A exemplo de Alberto Santos Dumont, Edu Chaves também deslumbrou os franceses com as suas proezas aéreas, tornando-se o primeiro aviador a fazer uma travessia noturna. Foi a 31 de outubro daquele mesmo ano de 1911, que o aviador paulista consagrou-se definitivamente ao conquistar o "Prix des Escales", após concretizar uma travessia noturna entre Paris e Orleans, numa prova em que o piloto tinha que realizar o maior número de voos entre as duas cidades.
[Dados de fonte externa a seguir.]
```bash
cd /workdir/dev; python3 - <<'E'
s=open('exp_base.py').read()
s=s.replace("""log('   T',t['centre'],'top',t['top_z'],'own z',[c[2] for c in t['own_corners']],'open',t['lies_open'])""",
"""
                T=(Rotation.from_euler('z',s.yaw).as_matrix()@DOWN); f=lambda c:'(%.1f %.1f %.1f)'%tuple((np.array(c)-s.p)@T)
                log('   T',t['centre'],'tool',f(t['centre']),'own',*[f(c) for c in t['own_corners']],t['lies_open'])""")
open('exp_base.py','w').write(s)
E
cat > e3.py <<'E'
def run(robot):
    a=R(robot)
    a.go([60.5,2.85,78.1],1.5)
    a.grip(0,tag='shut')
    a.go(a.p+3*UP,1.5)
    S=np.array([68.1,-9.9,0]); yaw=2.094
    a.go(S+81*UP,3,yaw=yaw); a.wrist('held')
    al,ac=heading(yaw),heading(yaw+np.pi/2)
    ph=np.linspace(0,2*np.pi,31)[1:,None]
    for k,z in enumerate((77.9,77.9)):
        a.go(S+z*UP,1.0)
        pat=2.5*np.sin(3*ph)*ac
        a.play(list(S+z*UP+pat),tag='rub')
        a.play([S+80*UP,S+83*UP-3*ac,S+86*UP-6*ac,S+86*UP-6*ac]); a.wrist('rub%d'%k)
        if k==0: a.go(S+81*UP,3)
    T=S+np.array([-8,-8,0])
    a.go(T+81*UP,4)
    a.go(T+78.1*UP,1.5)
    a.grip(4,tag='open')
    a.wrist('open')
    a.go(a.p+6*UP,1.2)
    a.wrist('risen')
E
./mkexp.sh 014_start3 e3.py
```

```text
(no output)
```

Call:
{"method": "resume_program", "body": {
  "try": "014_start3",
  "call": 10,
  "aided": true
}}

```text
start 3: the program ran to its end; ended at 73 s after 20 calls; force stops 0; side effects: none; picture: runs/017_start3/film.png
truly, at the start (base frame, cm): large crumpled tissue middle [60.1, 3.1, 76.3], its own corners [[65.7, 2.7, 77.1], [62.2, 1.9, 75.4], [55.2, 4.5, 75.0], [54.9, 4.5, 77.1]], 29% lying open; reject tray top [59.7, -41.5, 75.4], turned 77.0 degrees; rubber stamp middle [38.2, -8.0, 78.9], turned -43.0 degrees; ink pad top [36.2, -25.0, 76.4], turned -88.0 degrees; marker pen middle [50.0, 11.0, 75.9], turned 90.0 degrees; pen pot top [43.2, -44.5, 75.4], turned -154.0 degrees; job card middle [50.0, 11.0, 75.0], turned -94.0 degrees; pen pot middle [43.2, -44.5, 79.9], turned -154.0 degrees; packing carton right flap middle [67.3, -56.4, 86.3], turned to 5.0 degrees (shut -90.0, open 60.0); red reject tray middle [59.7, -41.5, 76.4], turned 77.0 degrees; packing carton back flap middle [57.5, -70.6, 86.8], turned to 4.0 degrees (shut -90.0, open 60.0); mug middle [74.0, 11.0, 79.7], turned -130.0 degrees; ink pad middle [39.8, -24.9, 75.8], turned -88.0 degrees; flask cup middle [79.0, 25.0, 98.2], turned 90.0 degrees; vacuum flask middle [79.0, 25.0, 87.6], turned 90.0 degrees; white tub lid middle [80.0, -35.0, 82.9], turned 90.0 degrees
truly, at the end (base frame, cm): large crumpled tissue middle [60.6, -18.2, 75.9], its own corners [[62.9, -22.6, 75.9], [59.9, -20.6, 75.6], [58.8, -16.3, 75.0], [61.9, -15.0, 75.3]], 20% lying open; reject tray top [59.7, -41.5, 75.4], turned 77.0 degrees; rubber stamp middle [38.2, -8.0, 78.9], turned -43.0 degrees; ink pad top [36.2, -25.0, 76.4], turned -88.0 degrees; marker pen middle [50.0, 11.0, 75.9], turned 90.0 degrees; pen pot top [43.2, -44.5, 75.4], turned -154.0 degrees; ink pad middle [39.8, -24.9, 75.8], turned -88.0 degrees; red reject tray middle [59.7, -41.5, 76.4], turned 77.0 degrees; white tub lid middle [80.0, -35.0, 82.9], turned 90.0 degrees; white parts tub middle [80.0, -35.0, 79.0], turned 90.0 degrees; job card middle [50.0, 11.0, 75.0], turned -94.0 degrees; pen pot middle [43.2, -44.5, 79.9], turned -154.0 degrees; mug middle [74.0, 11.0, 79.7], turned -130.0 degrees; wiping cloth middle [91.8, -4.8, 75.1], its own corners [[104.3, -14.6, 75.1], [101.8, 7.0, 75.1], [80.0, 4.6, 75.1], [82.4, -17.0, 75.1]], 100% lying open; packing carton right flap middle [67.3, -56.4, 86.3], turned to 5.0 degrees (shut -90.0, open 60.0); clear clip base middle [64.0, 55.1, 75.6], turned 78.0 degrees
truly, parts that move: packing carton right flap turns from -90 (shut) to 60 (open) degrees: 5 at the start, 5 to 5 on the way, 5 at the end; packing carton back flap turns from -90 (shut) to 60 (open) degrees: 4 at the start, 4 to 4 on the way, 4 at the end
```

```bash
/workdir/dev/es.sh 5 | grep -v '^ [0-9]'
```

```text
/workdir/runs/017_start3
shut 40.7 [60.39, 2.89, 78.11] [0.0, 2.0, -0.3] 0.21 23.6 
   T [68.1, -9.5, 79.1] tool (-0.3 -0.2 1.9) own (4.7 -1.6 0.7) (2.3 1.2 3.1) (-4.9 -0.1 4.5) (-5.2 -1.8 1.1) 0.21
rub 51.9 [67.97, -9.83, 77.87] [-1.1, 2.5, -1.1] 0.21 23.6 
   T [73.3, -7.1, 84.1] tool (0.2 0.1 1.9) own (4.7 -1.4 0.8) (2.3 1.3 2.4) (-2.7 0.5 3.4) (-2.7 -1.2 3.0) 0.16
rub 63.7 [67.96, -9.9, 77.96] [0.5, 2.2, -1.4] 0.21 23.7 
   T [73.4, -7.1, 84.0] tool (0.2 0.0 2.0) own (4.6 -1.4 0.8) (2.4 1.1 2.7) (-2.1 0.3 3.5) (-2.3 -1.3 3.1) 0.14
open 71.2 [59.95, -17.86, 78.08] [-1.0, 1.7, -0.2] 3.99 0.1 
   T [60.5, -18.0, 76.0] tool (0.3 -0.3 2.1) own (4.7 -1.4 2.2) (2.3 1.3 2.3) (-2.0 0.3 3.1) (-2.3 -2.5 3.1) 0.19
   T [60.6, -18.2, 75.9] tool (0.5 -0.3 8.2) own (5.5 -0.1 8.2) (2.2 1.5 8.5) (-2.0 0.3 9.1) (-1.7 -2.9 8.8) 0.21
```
Dessa forma, conseguiu fazer vinte e sete escalas, cobrindo um percurso de 1.000 quilômetros, causando a admiração geral, uma vez que, durante a prova, procurava orientar-se para não perder o rumo, servindo-se dos sinais luminosos de uma ferrovia.

De volta ao Brasil, Edu trouxe vários aviões encaixotados, organizando então uma escola de aviação na região de Guapira, em São Paulo, tornando-se igualmente o primeiro aviador brasileiro a voar nos céus do nosso país - fato que ocorreu em Santos, no dia 8 de março de 1912, quando sobrevoou a Praia do José Menino pilotando um Bleriot, de 50 HP, que trouxera da Europa e fora descarregado de um navio no porto local, naquele mesmo dia.

Após acompanhar o desembarque do pequeno aeroplano, Edu transportou-o até a praia, onde, sob o olhar curioso dos banhistas, começou a montar o aparelho. Quando terminou a montagem, entrou no Bleriot, acionou o motor, deslizou pela praia e alçou voo debaixo dos aplausos de centenas de pessoas que se encontravam no local. Depois de algumas evoluções sobre a baía de Santos, aterrissou tranquilamente na areia da praia, onde foi cercado pelos curiosos que desejavam ver de perto o seu aparelho voador.

O intrépido aviador Edu Chaves, que veio a falecer no dia 21 de junho de 1975, em São Paulo, aos oitenta e oito anos de idade, deixou escrito, com letras de ouro, páginas imortais na história da Aviação Brasileira, ficando guardada para sempre uma frase que disse às vésperas de uma prova difícil, com todo o arrojo e coragem que lhe era peculiar: "Voar amanhã não vai dar graça. Tem que ser agora".

Texto: Livro Episódios e Narrativas da Aviação na Baixada Santista, do jornalista e pesquisador J.Muniz Jr. Edição comemorativa da Semana da Asa de 1982, Gráfica de A Tribuna, Santos/SP.